Ilusrasi Perlindungan Data Pribadi. (Pixabay/geralt)
Ilusrasi Perlindungan Data Pribadi. (Pixabay/geralt)

 

Dalam situasi seperti, lanjut pakar keamanan siber dari Vaksincom, pemerintah perlu mengambil langkah-langkah nyata untuk melindungi masyarakat, misalnya dengan menegakkan Undang-Undang Perlindungan Data Pribadi (PDP).

"UU PDP memang sangat dibutuhkan dan kita perlu dasar hukum yang kuat sehubungan dgn pengamanan data dan banyaknya eksploitasi," kata Alfons.

Sementara bagi pihak ketiga, dalam hal ini perusahaan pengelola data, diharapkan untuk selalu memperbarui sistem keamanan mereka.

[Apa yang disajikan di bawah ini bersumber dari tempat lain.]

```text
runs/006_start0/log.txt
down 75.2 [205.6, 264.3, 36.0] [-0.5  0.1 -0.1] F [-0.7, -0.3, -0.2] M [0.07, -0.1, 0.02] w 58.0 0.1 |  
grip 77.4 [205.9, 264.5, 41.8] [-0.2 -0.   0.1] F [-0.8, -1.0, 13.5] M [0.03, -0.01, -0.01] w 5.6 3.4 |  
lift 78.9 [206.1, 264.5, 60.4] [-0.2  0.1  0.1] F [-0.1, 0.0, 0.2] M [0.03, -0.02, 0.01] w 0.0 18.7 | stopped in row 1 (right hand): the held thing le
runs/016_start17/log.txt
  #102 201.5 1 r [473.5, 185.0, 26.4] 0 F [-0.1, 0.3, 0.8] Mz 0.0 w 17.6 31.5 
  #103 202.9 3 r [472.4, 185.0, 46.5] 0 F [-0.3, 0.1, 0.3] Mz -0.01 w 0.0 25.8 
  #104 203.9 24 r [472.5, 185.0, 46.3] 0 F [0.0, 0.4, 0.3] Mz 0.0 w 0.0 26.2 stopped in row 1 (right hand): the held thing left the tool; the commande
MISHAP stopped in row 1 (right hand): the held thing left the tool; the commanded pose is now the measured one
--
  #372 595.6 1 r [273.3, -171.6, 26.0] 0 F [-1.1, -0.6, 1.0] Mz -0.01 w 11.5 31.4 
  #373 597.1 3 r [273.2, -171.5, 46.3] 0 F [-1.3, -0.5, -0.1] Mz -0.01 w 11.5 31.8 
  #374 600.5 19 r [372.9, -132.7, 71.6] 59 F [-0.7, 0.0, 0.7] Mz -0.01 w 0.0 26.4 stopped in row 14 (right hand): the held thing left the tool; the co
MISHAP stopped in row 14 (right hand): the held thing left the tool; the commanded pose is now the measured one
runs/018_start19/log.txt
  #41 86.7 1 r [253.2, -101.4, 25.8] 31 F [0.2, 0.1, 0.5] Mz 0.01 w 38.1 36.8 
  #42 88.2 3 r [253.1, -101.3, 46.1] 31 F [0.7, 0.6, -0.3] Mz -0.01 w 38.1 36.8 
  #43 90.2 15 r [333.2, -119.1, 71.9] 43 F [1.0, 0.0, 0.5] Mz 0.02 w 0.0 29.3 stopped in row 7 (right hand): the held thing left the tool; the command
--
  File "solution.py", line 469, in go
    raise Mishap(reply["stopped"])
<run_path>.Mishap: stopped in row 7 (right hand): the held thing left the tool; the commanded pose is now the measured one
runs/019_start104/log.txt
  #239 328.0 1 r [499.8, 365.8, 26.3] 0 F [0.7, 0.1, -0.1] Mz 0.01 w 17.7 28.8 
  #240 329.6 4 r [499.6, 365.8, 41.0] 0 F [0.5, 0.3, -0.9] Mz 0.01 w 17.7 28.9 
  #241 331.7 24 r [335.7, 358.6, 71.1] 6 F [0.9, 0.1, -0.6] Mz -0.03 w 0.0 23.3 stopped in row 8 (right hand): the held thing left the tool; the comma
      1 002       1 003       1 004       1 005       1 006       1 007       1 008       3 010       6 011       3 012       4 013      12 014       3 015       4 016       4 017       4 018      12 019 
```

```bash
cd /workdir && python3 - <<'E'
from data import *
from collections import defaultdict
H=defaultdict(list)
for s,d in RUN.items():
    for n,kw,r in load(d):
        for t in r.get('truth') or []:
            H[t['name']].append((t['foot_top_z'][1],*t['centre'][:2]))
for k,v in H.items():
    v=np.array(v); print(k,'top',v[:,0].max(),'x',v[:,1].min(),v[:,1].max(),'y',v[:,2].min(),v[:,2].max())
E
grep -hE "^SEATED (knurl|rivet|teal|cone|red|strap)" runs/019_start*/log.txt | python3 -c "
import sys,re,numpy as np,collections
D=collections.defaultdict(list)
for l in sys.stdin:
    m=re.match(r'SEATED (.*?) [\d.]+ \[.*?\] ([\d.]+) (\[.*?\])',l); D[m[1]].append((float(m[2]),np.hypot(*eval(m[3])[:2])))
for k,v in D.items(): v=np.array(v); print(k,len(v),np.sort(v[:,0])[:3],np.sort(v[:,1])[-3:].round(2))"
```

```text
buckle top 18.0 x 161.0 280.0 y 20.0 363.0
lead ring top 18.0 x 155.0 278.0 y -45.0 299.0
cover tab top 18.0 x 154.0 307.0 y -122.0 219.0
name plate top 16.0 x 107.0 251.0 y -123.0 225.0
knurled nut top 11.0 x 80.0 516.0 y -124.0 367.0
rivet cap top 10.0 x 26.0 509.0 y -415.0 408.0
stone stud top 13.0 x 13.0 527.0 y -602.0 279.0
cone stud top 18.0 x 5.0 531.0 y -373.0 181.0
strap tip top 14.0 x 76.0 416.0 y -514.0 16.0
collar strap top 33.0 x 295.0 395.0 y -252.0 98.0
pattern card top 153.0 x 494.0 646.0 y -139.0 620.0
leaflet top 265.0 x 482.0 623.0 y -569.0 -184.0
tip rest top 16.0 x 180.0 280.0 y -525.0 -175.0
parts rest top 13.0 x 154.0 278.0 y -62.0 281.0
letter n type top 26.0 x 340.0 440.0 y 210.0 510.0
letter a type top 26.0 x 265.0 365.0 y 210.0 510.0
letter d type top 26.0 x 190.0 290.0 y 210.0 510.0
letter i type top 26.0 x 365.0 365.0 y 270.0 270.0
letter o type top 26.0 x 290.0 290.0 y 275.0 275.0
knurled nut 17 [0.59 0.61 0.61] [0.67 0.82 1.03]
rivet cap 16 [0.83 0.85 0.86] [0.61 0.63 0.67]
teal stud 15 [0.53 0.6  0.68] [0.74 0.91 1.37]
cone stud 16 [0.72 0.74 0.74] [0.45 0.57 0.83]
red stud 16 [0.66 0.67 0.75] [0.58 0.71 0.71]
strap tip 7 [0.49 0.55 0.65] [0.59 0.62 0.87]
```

"Sebaiknya pengelola data perlu menerapkan enkripsi ketat dan kalau aplikasi pihak ketiga mengakses tidak mendapatkan data dalam bentuk mentah tetapi terenkripsi dan hanya mendapatkan konfirmasi apakah data valid atau tidak saja," pungkasnya.

Itulah tanggapan pakar keamanan siber dari Vaksincom terkait kasus data pribadi Denny Siregar yang telah bocor. (Suara.com/ Tivan Rahmat).